Ideas on improving rates of missed/delayed diagnoses in PCP type visits.

Janel Hopper janelhopper at COMCAST.NET
Fri Jan 10 16:27:36 UTC 2014


Here here, Victoria! (Or is it "hear, hear?)

I concur with your remarks.

Obamacare is supposed to provide for patient feedback whether they are satisfied with their service. The questionnaires that I receive ask about hand washing and being on time. They ought to ask whether the doctor got the DX correct, treated the patient with respect, or showed a willingness to engage with the patient who might being in relevant medical literature.
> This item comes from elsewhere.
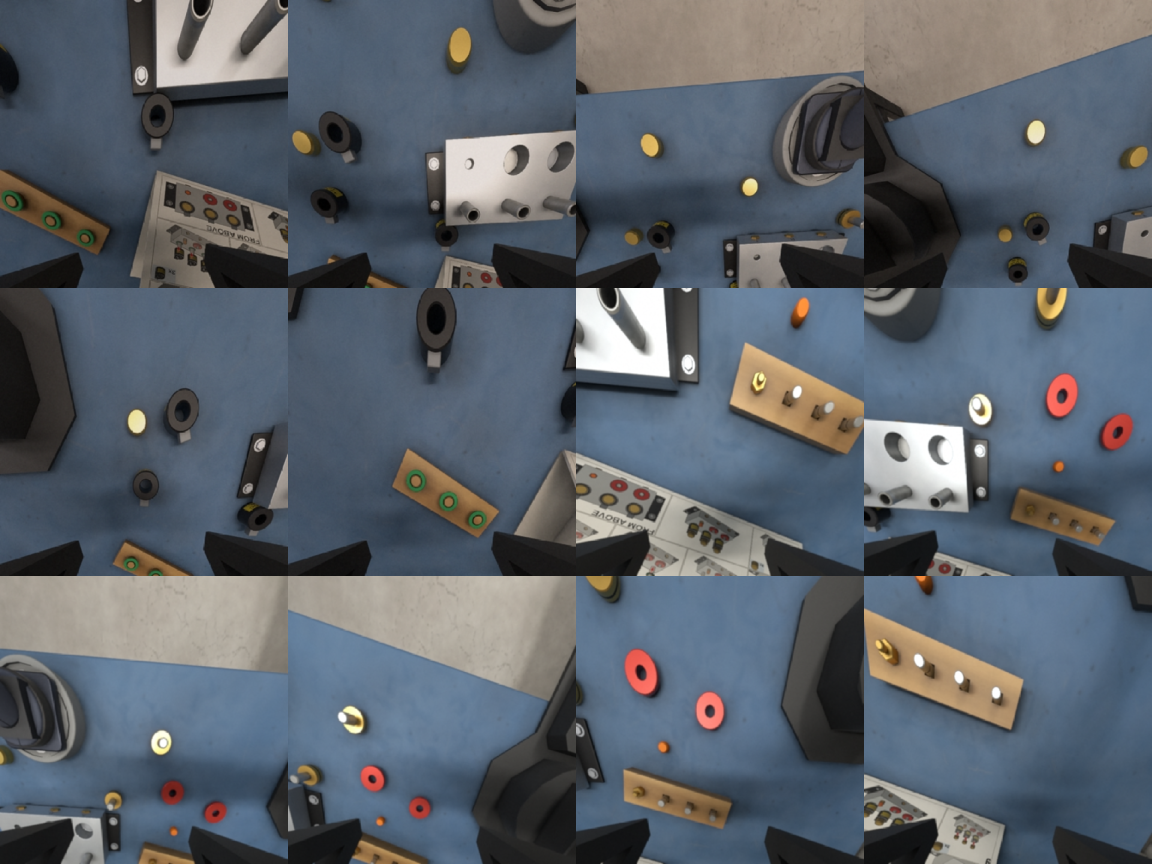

I worked out my own diagnosis and now the institution is claiming I was never symptomatic. Because of the specificity of the antibodies, the pernicious anemia DX is indisputable. 

If I was and supposedly am asymptomatic, what drives me to the doctors trying to get GI help? 

According to these experts, the test that shows I have no stomach acid, well that's true. They don't dispute that. But I have been pronounced by them asymptomatic.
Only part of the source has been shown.